Most people say that love is passionate like a raging fire, but you have taught me differently. Love is not an uncontrollable spark – it is sitting by the hearth, feeling the warmth reverberate through your body in the middle of a cold winter night. It is the silent humming of the earth amidst the hustle and bustle of busy city streets. It is not fancy dates and expensive gifts; It is comfortable silence and finding happiness in existence.

My biggest fear in the world is also the thing that I am most in love with: the unknown, the idea of what is out there in the universe. We’re nothing but dust and atoms to a world beyond our atmosphere. We’re insignificant, and that is how I have learned to see most people.

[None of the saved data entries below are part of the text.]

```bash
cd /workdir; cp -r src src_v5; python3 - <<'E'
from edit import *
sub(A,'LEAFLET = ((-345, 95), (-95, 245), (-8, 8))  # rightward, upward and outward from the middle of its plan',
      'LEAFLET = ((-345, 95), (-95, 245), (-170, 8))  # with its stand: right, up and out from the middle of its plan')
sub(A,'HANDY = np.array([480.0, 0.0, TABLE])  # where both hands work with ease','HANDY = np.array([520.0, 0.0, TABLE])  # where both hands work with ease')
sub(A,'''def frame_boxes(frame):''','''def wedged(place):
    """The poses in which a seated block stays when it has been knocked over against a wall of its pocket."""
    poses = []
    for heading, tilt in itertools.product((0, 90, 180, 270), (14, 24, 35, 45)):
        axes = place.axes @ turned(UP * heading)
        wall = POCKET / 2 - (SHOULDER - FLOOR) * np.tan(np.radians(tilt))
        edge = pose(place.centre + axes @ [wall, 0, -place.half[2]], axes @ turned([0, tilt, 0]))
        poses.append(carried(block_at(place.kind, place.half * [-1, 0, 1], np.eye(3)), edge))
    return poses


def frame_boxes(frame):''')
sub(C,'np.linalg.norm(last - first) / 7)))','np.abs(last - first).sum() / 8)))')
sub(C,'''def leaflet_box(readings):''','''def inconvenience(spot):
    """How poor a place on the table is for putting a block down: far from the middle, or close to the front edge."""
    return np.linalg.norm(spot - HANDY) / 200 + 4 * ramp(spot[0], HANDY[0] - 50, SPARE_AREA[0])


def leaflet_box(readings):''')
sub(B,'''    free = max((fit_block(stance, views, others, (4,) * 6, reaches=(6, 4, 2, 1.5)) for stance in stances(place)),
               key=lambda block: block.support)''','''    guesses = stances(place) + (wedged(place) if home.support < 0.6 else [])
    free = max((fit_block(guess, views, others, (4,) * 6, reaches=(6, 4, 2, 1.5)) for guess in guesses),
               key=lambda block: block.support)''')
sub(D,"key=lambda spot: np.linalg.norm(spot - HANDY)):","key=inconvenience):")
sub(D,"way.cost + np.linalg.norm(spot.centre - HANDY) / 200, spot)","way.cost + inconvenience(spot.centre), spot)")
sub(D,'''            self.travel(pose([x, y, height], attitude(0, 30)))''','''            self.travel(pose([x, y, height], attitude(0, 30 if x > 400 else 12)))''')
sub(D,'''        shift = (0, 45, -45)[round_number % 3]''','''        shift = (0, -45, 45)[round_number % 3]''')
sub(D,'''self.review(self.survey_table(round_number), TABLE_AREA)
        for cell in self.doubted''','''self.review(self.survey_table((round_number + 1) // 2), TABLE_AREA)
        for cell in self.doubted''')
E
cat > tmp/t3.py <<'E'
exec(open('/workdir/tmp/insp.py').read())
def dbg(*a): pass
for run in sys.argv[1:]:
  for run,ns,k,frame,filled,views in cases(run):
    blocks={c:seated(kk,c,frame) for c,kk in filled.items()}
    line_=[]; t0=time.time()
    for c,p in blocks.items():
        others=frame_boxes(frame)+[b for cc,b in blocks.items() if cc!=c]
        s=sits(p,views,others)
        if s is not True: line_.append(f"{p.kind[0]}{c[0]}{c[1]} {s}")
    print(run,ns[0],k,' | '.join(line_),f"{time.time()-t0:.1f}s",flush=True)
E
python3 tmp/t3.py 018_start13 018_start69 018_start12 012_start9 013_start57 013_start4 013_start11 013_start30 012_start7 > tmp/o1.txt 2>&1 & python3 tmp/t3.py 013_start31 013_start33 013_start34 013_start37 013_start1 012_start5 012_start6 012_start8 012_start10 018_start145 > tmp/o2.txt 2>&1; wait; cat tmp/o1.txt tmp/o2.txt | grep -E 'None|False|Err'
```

When a massive star runs out of fuel, it collapses inward under the force of its own gravity. This is the last stage of the massive star’s life, whose dramatic destruction is marked by one final titanic explosion. Gravitational collapses are a fundamental mechanism for structure formation in our universe. It is the gravitational collapse of a massive star that triggers a supernova.

And darling, in this galaxy of mine, you happened like a supernova. For a brief moment, my entire world was outshone by your radiance. I saw nothing but light. I was in fear, for this was nothing like I’d ever seen before. But this fear did not stop my quivering heart from getting captivated by you and all that you are.

For the longest time, I thought I was on a journey towards an unexpected beyond. I keep looking for a place to belong. I don’t know what I’m looking for, but I’m going there. In the process, I’ve been hit left, right, and centre by debris that knocked me off course, but somehow you’re always there to catch me.

That’s when I realised that in this universe I’m travelling in, you’re not the destination neither the journey. You are the universe – one that I belong in. And no matter what hits me, you’re always engulfing me. I’ve stopped looking for an imaginary destination. I’ve learned to let go and appreciate your limitlessness.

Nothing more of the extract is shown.